All right. Let’s go…83!
M83
Launched by two Frenchmen, Anthony Gonzalez and Nicolas Fromageau, though only Messr. Gonzalez remains today. They formed in 2001 and four years later took the bold step of introducing singing to their records. Gonzalez makes epic pop music that’s not afraid of large gestures and sweeping emotions or of riding dangerously close to the border of Mordor. Excuse me, the border of prog-rock.
The album I’ve heard is the two-CD set Hurry Up, We’re Dreaming (2011), which is probably the closest M83 gets to the mainstream. The mournful and oh-so-very Depeche Mode “Midnight City” deserved all of its air time on alt-rock stations. “Reunion” is like a brighter Depeche Mode, as if Gonzalez added a few drops of The Police. “Claudia Lewis” sounds like the fun side of the New Wave, like a Gonzalez collaboration with Heaven 17 (but not Haircut 100).

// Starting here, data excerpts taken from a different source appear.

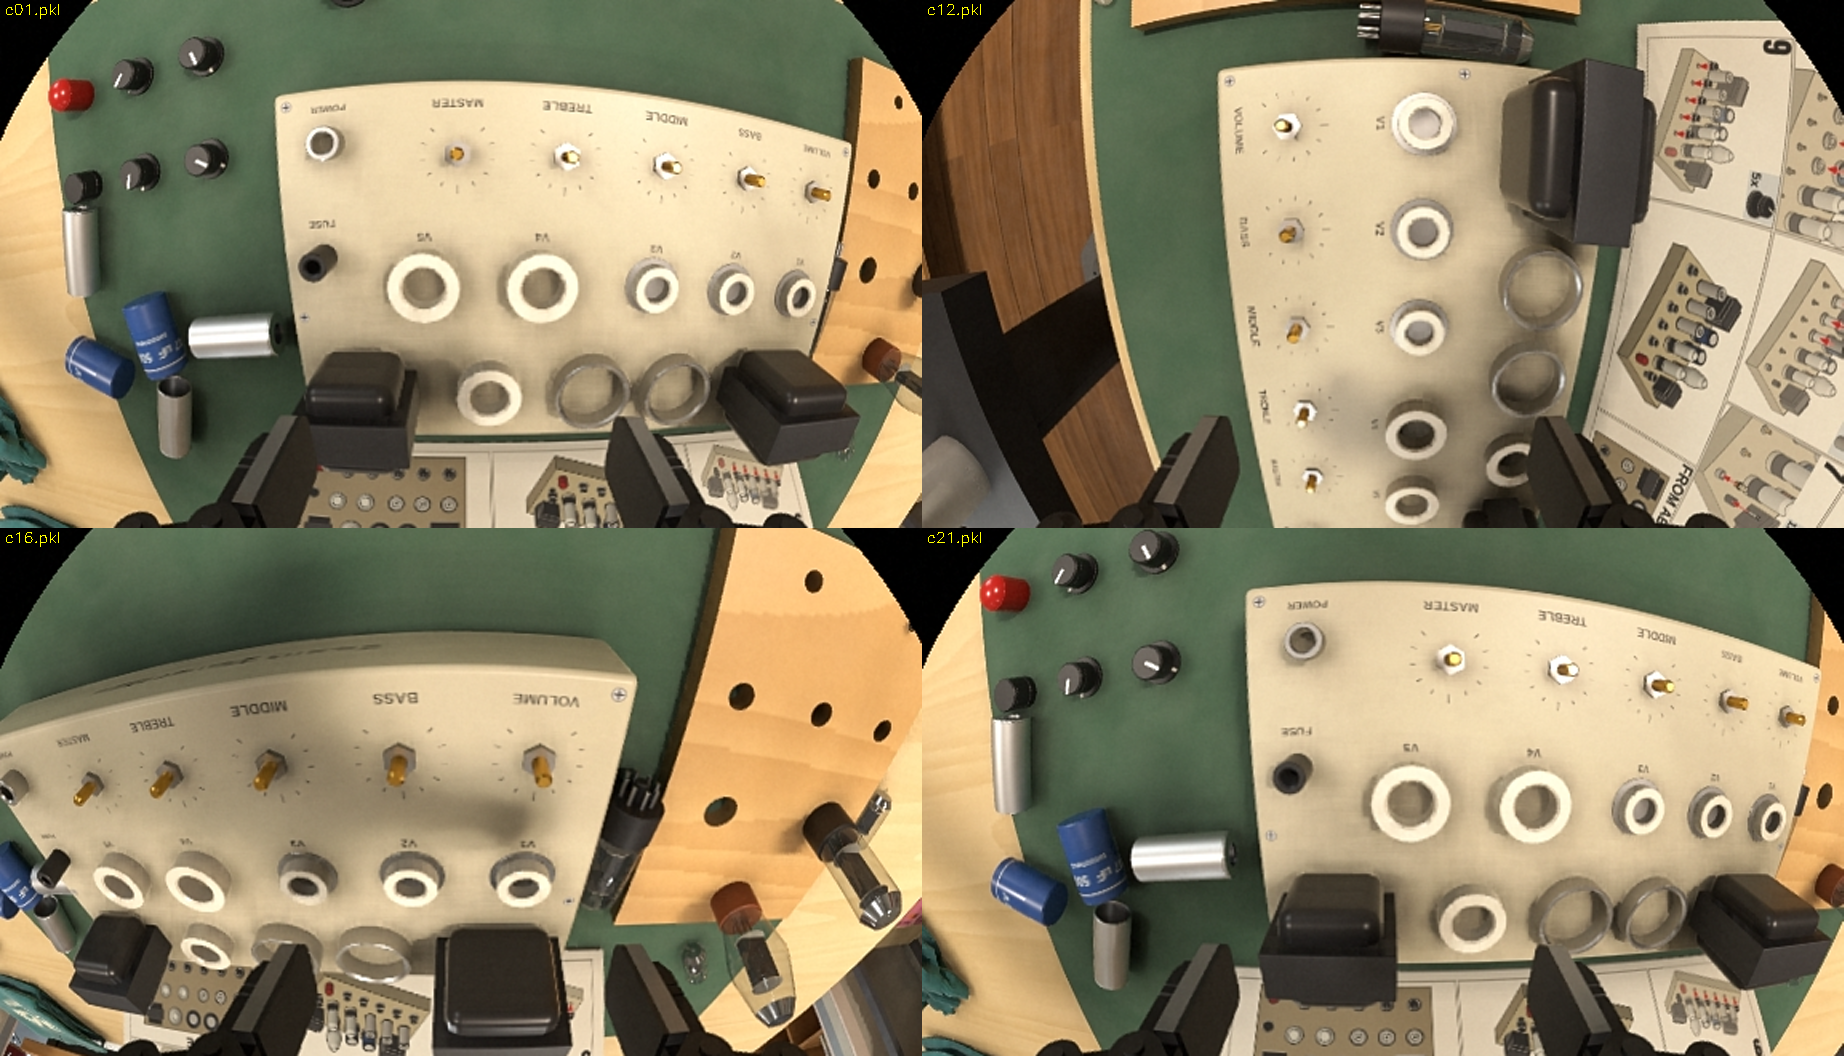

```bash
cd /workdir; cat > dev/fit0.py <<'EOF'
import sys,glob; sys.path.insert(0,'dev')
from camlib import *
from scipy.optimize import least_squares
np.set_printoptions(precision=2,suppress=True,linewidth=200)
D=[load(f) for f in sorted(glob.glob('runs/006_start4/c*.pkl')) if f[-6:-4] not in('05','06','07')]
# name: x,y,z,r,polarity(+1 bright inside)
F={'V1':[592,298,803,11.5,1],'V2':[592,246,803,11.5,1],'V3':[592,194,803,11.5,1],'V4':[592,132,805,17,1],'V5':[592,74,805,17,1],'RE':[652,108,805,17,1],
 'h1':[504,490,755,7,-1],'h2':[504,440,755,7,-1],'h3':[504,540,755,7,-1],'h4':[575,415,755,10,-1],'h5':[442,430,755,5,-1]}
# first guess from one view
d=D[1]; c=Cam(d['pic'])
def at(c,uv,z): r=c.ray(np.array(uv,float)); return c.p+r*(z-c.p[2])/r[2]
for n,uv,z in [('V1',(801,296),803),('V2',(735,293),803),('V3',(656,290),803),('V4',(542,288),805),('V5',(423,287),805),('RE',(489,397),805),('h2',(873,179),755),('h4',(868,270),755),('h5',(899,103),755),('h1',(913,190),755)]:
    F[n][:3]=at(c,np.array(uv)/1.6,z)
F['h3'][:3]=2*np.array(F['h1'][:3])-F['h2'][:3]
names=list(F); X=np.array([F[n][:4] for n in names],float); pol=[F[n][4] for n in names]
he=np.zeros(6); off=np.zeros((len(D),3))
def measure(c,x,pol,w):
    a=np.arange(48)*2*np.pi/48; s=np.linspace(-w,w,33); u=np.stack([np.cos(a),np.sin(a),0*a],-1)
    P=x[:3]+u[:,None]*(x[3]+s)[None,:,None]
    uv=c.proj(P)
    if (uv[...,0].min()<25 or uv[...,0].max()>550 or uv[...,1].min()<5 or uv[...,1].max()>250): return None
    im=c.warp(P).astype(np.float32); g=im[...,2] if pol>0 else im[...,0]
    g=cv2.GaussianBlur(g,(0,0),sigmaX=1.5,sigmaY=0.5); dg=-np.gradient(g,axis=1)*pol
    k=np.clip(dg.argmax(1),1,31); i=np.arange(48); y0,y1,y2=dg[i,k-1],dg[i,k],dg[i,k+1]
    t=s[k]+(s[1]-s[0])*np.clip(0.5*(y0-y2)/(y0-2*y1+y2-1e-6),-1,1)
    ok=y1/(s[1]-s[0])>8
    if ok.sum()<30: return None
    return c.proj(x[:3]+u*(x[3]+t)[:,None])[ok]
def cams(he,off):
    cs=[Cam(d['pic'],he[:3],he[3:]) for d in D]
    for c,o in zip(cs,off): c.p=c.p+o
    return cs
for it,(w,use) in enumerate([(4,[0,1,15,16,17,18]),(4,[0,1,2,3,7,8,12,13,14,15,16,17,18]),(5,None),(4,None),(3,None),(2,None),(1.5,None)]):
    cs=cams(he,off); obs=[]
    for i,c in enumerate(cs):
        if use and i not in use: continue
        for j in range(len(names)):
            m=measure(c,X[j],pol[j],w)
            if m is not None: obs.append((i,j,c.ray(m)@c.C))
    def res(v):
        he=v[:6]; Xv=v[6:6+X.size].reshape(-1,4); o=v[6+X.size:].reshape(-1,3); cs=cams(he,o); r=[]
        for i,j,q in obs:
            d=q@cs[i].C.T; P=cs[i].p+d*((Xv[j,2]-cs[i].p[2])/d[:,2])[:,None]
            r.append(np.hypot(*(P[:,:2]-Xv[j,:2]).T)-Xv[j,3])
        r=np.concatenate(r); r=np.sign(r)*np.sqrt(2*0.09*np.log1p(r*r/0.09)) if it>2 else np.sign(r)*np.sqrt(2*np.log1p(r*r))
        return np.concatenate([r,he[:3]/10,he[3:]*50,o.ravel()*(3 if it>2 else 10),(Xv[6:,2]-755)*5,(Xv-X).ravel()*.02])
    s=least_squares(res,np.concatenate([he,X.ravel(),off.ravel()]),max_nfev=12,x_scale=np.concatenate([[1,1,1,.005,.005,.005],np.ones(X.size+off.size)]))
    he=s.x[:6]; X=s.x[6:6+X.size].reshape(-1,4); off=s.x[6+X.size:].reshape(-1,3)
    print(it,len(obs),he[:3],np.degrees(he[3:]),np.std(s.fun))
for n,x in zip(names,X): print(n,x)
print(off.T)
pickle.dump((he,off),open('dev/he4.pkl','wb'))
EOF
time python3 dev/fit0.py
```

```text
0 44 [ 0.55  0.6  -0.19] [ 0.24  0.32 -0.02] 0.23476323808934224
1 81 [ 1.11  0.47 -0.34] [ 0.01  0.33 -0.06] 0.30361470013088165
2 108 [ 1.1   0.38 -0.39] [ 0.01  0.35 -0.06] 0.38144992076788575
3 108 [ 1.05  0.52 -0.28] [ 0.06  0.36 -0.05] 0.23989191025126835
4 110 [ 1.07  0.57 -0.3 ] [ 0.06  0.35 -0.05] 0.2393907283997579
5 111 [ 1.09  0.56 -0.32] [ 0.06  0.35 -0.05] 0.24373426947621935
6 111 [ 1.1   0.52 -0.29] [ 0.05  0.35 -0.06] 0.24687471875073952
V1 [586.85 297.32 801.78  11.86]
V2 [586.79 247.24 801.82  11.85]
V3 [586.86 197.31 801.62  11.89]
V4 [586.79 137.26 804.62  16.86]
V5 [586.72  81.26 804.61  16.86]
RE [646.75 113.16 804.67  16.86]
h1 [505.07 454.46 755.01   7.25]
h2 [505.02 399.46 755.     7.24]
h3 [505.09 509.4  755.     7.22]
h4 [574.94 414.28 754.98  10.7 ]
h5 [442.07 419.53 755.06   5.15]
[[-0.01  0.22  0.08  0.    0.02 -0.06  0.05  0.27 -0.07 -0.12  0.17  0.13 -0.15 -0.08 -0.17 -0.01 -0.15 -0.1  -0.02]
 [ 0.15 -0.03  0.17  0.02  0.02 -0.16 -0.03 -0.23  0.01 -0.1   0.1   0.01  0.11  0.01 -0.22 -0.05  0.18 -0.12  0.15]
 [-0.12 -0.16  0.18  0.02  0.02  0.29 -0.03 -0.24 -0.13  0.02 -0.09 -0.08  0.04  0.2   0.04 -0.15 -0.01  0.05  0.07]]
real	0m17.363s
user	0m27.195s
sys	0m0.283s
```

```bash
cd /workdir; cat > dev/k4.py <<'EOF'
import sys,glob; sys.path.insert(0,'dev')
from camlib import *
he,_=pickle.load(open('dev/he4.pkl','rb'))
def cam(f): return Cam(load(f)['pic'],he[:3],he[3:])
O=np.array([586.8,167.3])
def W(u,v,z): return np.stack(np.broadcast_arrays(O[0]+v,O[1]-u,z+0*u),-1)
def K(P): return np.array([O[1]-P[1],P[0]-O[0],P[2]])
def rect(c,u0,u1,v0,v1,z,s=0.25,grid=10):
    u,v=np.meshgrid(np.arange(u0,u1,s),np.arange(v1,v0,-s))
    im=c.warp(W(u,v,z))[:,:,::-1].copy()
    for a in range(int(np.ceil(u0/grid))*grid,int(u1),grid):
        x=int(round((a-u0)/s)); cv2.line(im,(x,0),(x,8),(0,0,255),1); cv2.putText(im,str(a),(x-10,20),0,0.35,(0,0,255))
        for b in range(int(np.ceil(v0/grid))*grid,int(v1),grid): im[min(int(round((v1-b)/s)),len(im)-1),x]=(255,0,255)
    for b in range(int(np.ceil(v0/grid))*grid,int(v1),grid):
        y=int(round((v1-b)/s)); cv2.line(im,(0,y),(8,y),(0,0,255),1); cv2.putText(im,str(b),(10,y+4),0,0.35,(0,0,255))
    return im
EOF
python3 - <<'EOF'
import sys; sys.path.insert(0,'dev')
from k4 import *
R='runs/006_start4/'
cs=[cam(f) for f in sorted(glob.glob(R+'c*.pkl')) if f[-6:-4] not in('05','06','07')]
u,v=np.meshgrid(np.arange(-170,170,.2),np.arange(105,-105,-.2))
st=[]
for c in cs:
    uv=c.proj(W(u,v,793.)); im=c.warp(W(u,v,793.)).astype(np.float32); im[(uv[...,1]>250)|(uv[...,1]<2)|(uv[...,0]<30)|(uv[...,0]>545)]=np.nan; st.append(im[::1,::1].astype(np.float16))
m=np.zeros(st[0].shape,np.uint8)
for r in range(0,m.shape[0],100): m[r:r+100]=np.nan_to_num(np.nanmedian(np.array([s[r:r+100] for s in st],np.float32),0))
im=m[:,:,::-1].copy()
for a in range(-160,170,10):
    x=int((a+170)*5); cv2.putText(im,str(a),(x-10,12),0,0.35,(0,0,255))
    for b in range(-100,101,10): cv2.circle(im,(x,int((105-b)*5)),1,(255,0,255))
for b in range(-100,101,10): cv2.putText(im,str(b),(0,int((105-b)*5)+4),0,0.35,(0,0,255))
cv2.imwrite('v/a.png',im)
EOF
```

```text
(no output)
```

This year, Gonzalez finally got a project that, on paper, matched his musical ambitions: the soundtrack to the science-fiction film Oblivion. Unfortunately, Oblivion barely broke even with the critics on Rottentomatoes.com, and I can’t say that the soundtrack fared much better. However, “Waking Up” would’ve been perfect on the soundtrack of the new Superman movie. It stops at a svelte 4 minutes and is better than almost everything in Man of Steel ‘s overstuffed score.
The Old 97’s
More alt-country, dammit. At least it’s not more folk-rock. I listened to most of their second album, Wreck Your Life (1995). The first track, “Victoria,” sums things up: Good writing (“This is the story of Victoria Lee/she started off on Percodan and ended up with me”), but music that wobbles between country-rock and country-country. There’s not enough rock for me, plus Rhett Miller cannot sing. Too bad, I love his first name. There’s some twangy Duane Eddy guitar on “Bel Air,” although it doesn’t go with this very angry song.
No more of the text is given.